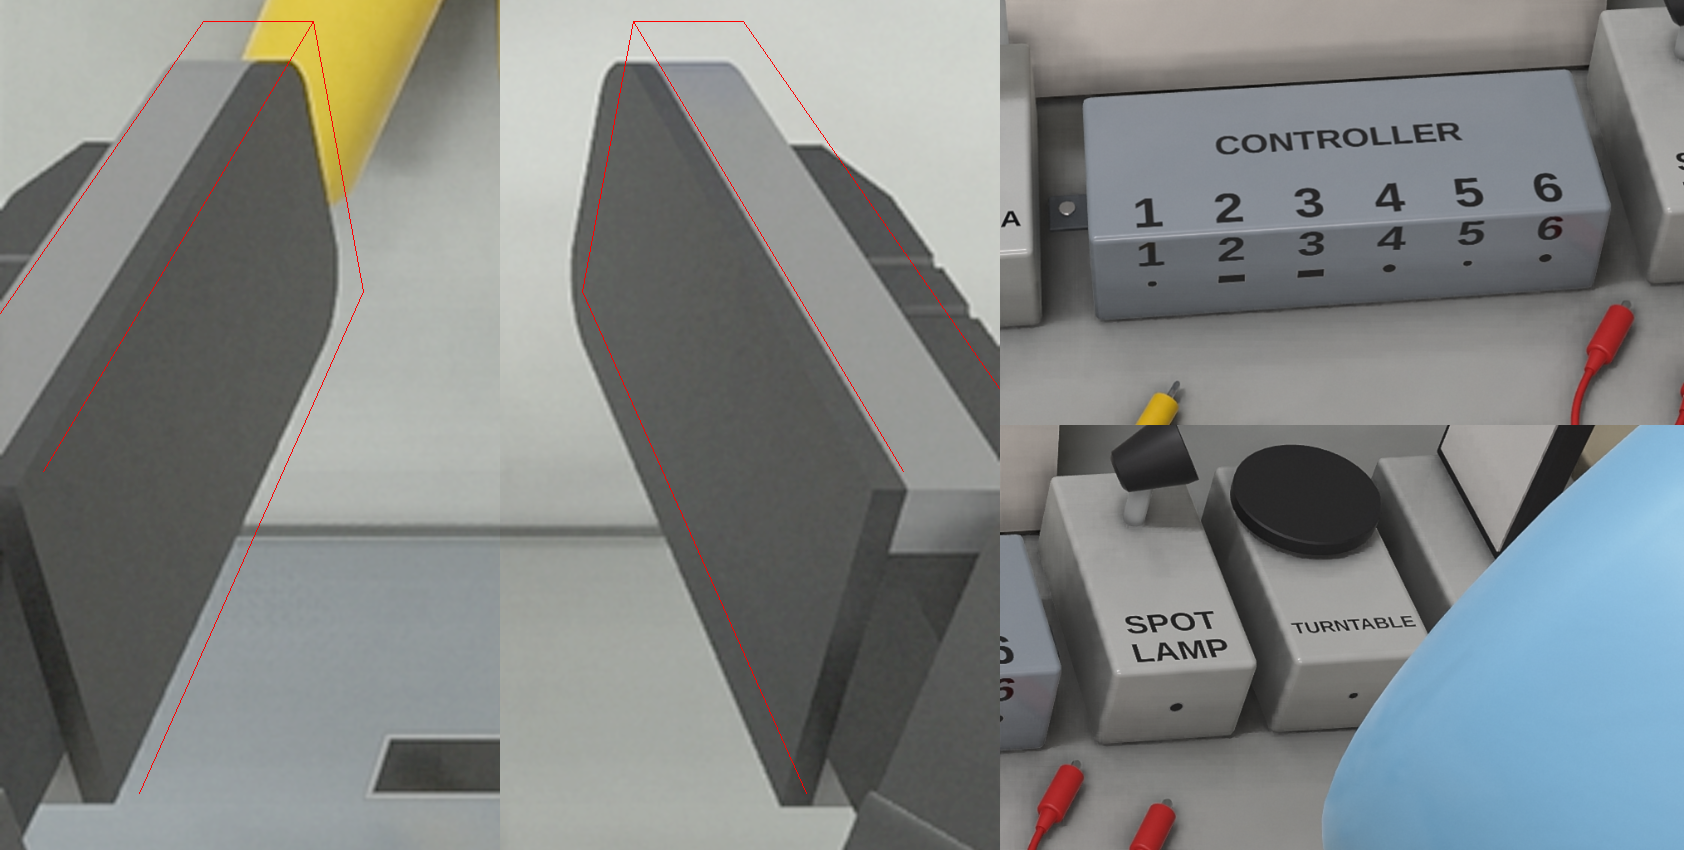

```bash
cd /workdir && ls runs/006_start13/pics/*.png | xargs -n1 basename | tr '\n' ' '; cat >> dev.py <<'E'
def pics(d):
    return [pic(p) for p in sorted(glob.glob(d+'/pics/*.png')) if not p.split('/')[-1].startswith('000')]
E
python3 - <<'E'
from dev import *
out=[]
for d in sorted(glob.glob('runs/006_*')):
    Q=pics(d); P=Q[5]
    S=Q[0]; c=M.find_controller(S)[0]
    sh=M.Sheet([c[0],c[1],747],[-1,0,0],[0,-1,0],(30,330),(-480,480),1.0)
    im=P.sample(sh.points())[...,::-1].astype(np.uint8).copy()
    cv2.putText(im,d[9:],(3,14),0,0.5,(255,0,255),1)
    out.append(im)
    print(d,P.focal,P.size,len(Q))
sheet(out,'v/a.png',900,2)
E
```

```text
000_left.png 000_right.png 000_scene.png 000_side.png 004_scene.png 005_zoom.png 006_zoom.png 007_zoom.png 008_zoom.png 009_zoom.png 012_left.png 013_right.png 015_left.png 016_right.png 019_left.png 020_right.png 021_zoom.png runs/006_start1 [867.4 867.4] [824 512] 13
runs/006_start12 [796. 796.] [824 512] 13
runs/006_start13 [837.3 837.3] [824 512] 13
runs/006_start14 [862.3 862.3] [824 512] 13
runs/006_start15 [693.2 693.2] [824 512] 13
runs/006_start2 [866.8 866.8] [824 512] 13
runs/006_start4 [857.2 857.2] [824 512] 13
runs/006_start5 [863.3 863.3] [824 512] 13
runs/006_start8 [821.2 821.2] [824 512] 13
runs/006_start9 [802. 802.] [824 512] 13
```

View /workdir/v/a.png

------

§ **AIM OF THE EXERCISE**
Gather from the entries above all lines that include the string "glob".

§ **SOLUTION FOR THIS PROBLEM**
    return [pic(p) for p in sorted(glob.glob(d+'/pics/*.png')) if not p.split('/')[-1].startswith('000')]
for d in sorted(glob.glob('runs/006_*')):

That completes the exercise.